Taking Russell's now infamous example of 'the present king of France is bald' we can see how Russell intended to resolved this issue. If we take propositions to always be true or false it seems obvious that the proposition 'the present king of France is bald' is false, due to the lack of a 'present king of France' not because the present king of France in fact has a full head of hair. This gave Russell the clue he need to show there need not be any metaphysical 'king of France' who has some kind of 'being' which we are referring too. Russell argued that sentences containing a definite description in the subject-place when properly analysed turn out to be a serious of sentences making assertions about the existence, uniqueness and the baldness of the king of France. Thus the proposition 'the present king of France is bald' is equivalent to
1) There is a king of France
2) There is not more than one king of France
3) Whatever is the king of France is bald
The first sentence consists of a claim of existence, while the second sentence makes a claim of uniqueness and finally the third sentence is the predication of baldness to the king of France.

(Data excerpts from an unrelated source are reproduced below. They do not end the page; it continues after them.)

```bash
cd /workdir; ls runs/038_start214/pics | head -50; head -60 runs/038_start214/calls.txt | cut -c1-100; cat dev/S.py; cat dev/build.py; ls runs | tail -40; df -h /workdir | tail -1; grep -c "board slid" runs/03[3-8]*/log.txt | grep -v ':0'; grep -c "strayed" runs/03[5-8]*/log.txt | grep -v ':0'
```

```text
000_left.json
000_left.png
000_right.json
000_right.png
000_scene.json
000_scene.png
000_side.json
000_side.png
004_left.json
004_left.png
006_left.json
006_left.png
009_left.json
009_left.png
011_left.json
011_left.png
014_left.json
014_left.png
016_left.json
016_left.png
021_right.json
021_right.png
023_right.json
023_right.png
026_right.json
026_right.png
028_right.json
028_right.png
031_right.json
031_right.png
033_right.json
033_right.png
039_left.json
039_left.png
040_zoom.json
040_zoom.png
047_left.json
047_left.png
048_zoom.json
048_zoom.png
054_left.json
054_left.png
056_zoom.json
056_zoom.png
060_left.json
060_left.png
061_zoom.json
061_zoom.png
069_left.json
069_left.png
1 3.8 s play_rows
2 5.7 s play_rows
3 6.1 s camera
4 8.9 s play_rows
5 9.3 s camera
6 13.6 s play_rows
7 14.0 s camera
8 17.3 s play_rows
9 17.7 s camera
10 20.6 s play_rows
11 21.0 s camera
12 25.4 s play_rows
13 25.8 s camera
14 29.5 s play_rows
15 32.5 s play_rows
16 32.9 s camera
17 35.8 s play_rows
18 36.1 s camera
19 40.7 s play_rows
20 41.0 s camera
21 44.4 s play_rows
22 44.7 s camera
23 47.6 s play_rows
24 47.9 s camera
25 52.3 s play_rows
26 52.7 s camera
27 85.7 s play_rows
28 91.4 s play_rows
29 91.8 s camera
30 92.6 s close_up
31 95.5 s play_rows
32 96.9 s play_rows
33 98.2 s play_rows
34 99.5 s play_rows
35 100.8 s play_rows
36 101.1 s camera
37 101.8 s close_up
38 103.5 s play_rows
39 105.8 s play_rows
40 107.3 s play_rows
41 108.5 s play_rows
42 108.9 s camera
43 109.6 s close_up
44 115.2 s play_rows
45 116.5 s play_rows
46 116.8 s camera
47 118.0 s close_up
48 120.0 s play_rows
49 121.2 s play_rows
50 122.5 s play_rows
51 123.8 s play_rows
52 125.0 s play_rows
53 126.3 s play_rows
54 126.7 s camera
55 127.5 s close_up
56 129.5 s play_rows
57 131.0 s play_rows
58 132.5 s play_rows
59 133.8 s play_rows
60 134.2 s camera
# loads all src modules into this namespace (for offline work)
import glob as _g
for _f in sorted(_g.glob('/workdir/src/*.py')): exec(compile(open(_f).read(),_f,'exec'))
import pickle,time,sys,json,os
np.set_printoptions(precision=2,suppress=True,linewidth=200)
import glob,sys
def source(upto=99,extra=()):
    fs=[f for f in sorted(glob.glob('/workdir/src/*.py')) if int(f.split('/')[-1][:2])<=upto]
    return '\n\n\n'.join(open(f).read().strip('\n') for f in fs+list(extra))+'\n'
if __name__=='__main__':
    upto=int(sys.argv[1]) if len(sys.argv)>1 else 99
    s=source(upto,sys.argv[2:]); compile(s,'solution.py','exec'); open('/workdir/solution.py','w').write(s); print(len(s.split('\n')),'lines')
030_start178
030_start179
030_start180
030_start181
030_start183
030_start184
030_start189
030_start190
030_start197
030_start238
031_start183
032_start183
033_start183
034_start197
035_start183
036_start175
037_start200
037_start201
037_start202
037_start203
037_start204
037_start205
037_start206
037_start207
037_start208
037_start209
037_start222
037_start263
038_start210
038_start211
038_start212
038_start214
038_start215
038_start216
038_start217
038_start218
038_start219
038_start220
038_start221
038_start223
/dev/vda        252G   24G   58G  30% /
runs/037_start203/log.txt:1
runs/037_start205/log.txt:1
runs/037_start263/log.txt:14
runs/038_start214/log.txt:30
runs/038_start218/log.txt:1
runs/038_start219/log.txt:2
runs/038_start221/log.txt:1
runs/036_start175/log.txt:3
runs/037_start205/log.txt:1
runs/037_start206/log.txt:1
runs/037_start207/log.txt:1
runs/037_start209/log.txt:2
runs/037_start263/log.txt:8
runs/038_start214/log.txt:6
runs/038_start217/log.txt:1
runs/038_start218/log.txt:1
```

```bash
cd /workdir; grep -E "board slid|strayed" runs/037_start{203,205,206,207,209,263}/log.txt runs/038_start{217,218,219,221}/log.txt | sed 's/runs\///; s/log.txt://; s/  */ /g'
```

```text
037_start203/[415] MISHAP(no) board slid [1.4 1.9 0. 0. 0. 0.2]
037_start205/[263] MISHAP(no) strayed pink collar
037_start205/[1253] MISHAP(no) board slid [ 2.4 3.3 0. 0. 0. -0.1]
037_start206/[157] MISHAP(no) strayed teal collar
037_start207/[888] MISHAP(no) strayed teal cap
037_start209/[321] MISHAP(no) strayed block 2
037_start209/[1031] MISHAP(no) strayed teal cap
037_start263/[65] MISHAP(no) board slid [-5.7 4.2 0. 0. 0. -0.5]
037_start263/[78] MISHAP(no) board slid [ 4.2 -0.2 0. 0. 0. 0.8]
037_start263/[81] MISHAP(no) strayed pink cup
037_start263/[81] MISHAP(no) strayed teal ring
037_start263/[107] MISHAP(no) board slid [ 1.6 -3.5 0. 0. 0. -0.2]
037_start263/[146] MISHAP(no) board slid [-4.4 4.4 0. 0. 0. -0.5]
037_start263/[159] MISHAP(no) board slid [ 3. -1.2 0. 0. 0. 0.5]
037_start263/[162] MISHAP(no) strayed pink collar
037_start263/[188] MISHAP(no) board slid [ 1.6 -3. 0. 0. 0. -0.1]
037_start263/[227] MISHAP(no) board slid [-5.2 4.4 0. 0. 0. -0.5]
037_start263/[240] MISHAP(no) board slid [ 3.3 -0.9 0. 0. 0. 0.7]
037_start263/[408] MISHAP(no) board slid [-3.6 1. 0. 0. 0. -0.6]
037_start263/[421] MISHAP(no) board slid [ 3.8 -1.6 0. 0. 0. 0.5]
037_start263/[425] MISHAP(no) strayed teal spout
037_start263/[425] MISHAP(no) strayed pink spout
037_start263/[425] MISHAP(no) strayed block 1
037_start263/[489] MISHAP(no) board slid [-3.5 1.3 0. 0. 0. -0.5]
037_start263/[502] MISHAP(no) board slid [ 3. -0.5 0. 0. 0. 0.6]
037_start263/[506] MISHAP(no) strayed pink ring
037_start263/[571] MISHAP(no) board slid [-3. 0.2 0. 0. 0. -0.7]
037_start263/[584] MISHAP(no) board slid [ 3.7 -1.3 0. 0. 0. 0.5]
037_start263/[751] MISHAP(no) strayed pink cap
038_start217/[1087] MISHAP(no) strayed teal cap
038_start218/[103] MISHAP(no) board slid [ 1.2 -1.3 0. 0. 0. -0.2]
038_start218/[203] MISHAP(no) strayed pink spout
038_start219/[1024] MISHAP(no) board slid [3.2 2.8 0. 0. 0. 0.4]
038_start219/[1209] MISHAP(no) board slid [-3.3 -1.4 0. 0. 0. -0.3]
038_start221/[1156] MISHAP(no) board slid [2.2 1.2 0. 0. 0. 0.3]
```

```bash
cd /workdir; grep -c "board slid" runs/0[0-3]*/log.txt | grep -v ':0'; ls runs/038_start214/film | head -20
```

The original sentence 'the present king of France is bald is true when all three sentences are true. 'The present king of France is bald' is false due to the fact that sentence one 'There is a king of France' is false. Under this analysis the need to evoke subsistent king of France to make our utterance meaningful has disappeared, thus the problem that seemed to be presented by Alexius Meinong about the kind of metaphysical being the 'golden mountain' would have to have to be meaningful has been solved.